Хвороста набралось порядочно, ночь, несмотря на росу, ожидалась теплая (как я просчитался, стало ясно лишь на рассвете), так что я с одной спички разжег костер и с удовольствием растянулся на сухом пригорке на расстеленной накидке в позе охотника с картины Перова «Охотники на привале»: ноги обращены к огню, голова подперта правой рукой, тело свободно раскинуто. Когда огонь хорошо разгорелся, сумерки сразу сдвинулись вокруг него, и резко потемнело. Из низины, простиравшейся впереди сколько хватало глаз, воздымался легкий туман и неслось неутомимое кряканье коростеля: было такое ощущение, что он под боком, в соседней канавке, и надо только туда с десяток шагов пройти, – настолько отчетливо и близко он скрипел в стоячем тихом воздухе. Я даже засмеялся от удовольствия – такая явилась чудесная русская картина: беспокойный блеск огня, открытое поле, открытое небо с языками черных туч, наползавших из-за спины, низовой ощутимый ветер, – и над всем уютный скрип дергача (так назову эту птицу по воспоминаниям детства). Сухие березовые ветви горели со свистом и азартом, я не успевал подкладывать, а долгогорящих сухостоин было мало, но я старался не думать о минуте, когда все прогорит. В термосе был чай, в котомке хлеб и банка эстляндских килек: чего еще надо человеку? Я медленными глотками пил еще не остывший переслащенный чай и иногда повертывался, подставляя огню другой бок. Сквозь накидку от земли холодило, вкрадчивый ночной ветерок пробирал до костей, но я привычным движением бывалого путешественника пристроил рюкзак под голову, вздел ноги на кучу хвороста и уставился в чистое небо. Небо было чистое. Вокруг было именно что чисто, уютно, покойно, словно, избавясь на ночь от московского камня и люда, я окунулся в купель детства. Ночь на Бежином лугу другого автора была давно и иной, чем эта, но меня, как и на озере, не покидало ощущение стерильной продуваемости мироздания: точно сидишь под лабораторным стеклом, а изучать тебя сверху некому. В синьке ночного, подсветленного зарею неба именно что никого не предполагалось, кроме отдельных, очень ярких голубоватых звезд и блистательной Полярной.
И было еще вот что, странное, мистическое, о чем правдивость не позволяет умолчать: чувство-мысль, что я – это мой отец, и лежит здесь сейчас он, а не я. Это чувство пришло на мгновение и покинуло, но сильно встревожило. Он лежит, вдавливая свою грыжу в худую неласковую землю в надежде, что она вправится, и не надо будет делать операцию. (Операцию отцу делали по другому поводу). Опасение, что я повторяю пройденные им ситуации спустя десятки лет в ином континууме, беспокоило. Я любил возвращаться в детство, но н е т а к: хотелось быть ребенком, а не дубликатом отца.

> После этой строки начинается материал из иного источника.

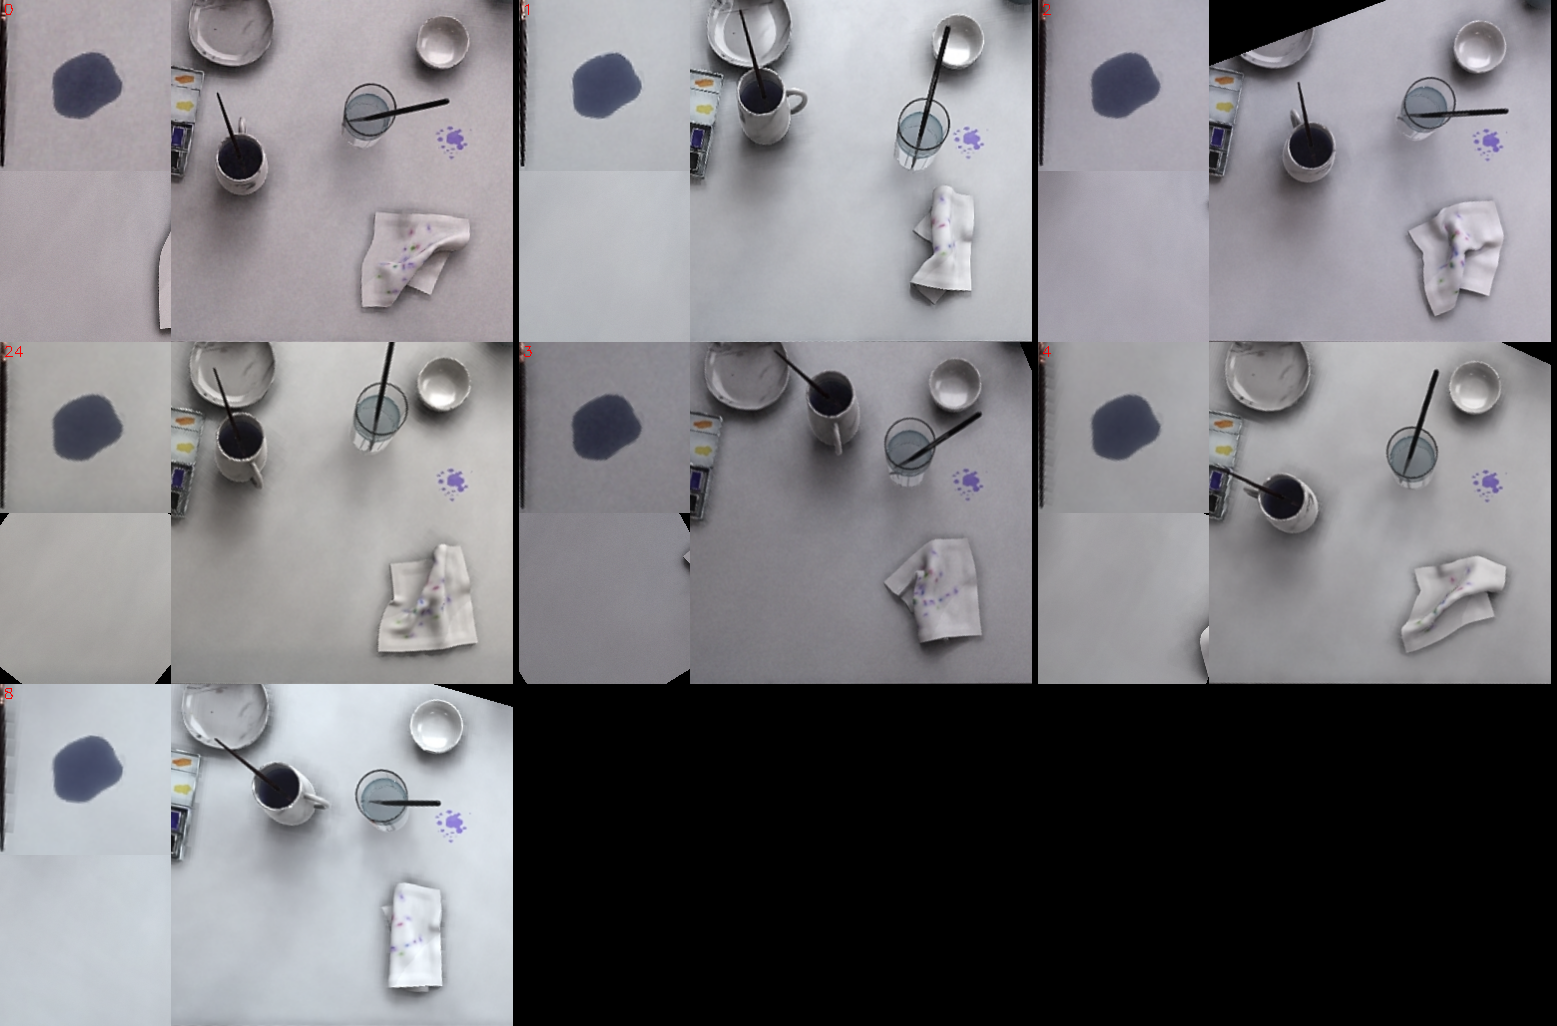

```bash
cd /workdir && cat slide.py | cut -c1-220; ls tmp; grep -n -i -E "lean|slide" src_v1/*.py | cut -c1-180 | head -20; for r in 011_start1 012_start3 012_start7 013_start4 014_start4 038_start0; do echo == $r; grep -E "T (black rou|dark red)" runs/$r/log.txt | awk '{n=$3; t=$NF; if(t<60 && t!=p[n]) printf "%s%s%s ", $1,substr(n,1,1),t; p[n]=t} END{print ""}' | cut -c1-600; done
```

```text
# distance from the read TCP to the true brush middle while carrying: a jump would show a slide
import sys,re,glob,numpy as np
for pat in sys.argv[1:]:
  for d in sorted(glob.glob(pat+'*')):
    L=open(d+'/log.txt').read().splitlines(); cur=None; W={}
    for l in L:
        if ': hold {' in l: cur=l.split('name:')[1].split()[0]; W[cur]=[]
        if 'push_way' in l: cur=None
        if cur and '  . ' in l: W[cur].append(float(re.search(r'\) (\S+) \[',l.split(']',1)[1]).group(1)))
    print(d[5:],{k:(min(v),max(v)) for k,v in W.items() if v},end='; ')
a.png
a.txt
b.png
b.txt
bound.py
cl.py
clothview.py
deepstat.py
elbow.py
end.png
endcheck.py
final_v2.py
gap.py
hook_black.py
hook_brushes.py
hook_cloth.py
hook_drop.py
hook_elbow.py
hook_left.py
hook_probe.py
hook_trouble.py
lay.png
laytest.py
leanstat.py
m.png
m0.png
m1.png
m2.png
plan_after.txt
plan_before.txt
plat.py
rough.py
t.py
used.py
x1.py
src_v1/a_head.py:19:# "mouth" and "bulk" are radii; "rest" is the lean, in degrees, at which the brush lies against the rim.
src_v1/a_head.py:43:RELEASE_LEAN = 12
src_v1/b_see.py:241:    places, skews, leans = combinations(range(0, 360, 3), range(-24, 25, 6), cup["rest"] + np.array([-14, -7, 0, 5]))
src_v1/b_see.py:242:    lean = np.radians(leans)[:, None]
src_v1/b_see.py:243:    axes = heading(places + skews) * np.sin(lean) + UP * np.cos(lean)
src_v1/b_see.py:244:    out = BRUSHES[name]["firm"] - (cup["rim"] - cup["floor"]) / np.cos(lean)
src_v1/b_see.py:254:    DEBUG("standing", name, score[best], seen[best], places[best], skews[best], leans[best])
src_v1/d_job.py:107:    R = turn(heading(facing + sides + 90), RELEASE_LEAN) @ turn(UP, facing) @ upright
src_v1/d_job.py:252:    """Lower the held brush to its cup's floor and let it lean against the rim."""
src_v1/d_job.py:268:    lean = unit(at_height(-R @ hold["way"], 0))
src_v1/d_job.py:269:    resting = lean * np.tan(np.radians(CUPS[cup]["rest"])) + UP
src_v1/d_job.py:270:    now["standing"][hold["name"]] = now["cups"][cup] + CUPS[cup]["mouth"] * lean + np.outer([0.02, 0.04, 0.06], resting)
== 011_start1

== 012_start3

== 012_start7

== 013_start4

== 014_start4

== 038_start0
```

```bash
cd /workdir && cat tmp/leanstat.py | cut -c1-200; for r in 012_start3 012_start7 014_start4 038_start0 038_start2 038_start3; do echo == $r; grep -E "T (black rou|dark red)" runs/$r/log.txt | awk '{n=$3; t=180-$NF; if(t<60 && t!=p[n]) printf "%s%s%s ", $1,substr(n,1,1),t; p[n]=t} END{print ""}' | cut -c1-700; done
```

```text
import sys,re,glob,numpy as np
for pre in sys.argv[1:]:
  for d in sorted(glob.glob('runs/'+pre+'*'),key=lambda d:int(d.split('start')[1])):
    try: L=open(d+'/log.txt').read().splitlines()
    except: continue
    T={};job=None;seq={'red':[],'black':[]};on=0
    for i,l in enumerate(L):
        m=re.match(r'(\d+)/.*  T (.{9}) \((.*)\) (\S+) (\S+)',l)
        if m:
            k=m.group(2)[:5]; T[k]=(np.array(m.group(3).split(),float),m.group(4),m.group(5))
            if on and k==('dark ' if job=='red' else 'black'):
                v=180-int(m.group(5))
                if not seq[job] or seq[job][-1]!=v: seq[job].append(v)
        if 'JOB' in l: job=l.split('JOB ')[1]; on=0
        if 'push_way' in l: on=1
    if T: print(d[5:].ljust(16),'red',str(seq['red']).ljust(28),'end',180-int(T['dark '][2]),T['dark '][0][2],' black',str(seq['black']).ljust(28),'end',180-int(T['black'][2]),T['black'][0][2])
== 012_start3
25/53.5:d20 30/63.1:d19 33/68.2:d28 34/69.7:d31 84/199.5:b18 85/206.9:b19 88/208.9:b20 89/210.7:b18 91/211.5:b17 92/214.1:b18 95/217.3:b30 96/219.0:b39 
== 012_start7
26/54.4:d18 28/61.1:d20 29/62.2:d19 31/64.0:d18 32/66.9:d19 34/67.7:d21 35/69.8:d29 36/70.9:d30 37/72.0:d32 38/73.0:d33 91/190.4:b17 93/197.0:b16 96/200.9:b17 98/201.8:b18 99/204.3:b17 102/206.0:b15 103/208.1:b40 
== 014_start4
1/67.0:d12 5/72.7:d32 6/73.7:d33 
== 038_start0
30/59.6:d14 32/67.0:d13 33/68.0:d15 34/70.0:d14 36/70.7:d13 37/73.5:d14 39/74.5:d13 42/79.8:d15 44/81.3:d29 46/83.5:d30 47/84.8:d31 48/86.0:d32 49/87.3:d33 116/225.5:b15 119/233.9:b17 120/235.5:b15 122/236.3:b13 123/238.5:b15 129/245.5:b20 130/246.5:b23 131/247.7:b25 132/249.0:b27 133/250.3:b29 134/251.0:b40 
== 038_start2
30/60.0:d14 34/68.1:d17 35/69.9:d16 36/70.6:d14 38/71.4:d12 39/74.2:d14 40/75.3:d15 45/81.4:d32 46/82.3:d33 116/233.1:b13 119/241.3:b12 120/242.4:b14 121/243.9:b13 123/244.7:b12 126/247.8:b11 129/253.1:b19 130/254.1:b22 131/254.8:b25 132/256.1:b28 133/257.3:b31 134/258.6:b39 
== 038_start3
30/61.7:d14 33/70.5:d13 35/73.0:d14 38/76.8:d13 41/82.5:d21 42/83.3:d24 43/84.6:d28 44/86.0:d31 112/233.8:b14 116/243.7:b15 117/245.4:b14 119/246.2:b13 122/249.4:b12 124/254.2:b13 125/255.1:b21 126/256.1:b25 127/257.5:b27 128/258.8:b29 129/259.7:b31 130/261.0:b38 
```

Я перенес постель на подветренную сторону (или на наветренную? – вечно путаю…), чтобы меня грело и укрывало теплом и дымом, помочился в березках, еще раз спокойно обошел таинственную присмиревшую ночную поляну, эти странные тундровые березки в киселе совсем студеного воздуха и, немного успокоенный, вернулся. Захотелось купить здесь участок и поставить дом, но губы тотчас скривились в усмешку. Когда этим стадным блядям – книгоиздателям придет в голову отрыть алмаз из кучи навоза, который они брикетируют в целлюлозно-бумажные изделия не хуже заготовщиков сапропеля с озера, – брикетируют и продают под видом художественной литературы? А впрочем, как его используешь, алмаз? Он же один. А навоза много.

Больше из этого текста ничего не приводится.